The Queensland Council of Unions has today launched an education, support and campaigning organisation for young workers.

Queensland Council of Unions General Secretary Ros McLennan said it was important to connect young people who may be having similar experiences at work and that young people know the role unions play in our workplaces.

The Young Workers Hub has three arms:

  1. An education outreach program to ensure senior students know their rights at work. The Hub is currently preparing for a pilot program.
  2. Contact channels for young people to seek support on work-related questions around pay, shifts, ABNs, internships, bullying, discrimination and more.
  3. Campaigning arm for young people to make their workplaces better.

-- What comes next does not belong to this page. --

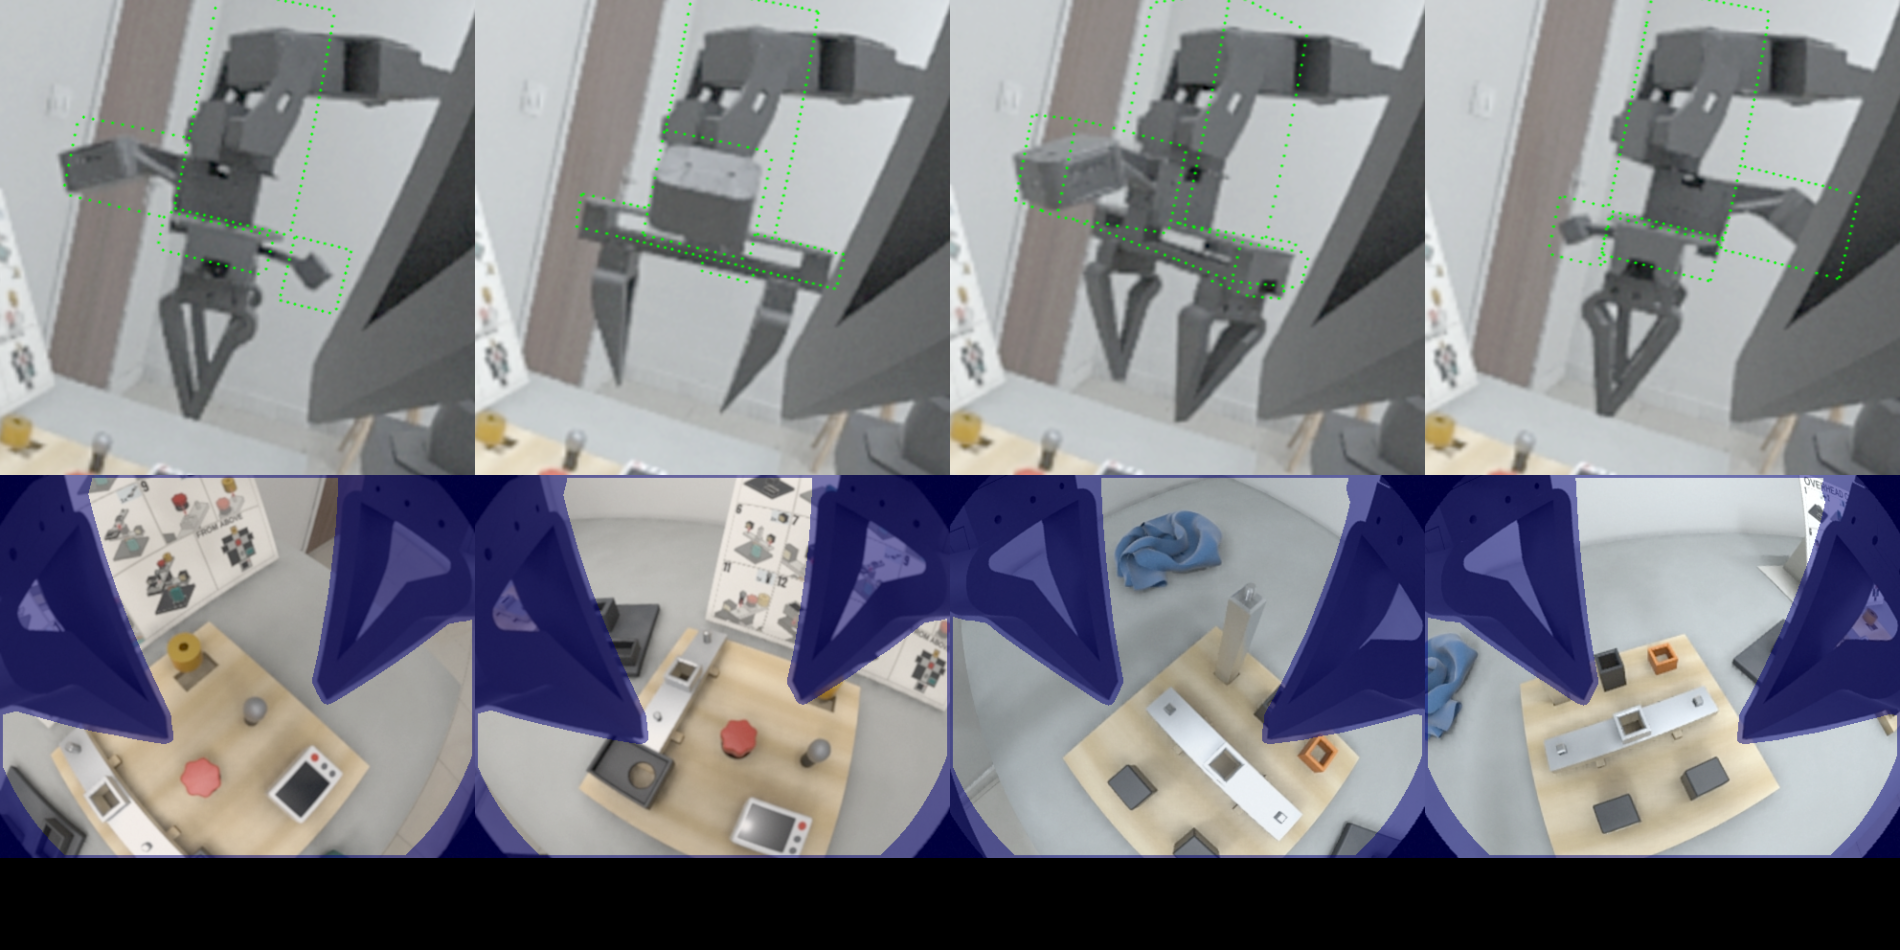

Ms McLennan said the Hub would provide industrial advice and refer young people to such bodies as the Fair Work Ombudsman, unions and lawyers.

“The Hub will ensure that young workers are guided and supported through their introduction into the world of work, its challenges and rewards,” she said.

Young Workers Hub co-founder, Martin de Rooy, aged 22, said: “We are a generation who have only known a world of insecure work and our arrangements are often much more complex than those our parents experienced. This and a lack of secondary education on our rights at work is the gap the Young Workers Hub will fill.”

A recent audit by the Fair Work Ombudsman found 60 per cent of businesses in Brisbane’s Fortitude Valley were not compliant, with a majority of contraventions related to wages.  The Hub is currently preparing its submissions to the parliamentary inquiry into wage theft and is collecting case studies at www.ywhub.org.au.

Ms McLennan said the vision for the Hub is workplaces where no young worker experiences wage theft, bullying, sexual harassment, unpaid superannuation or loneliness.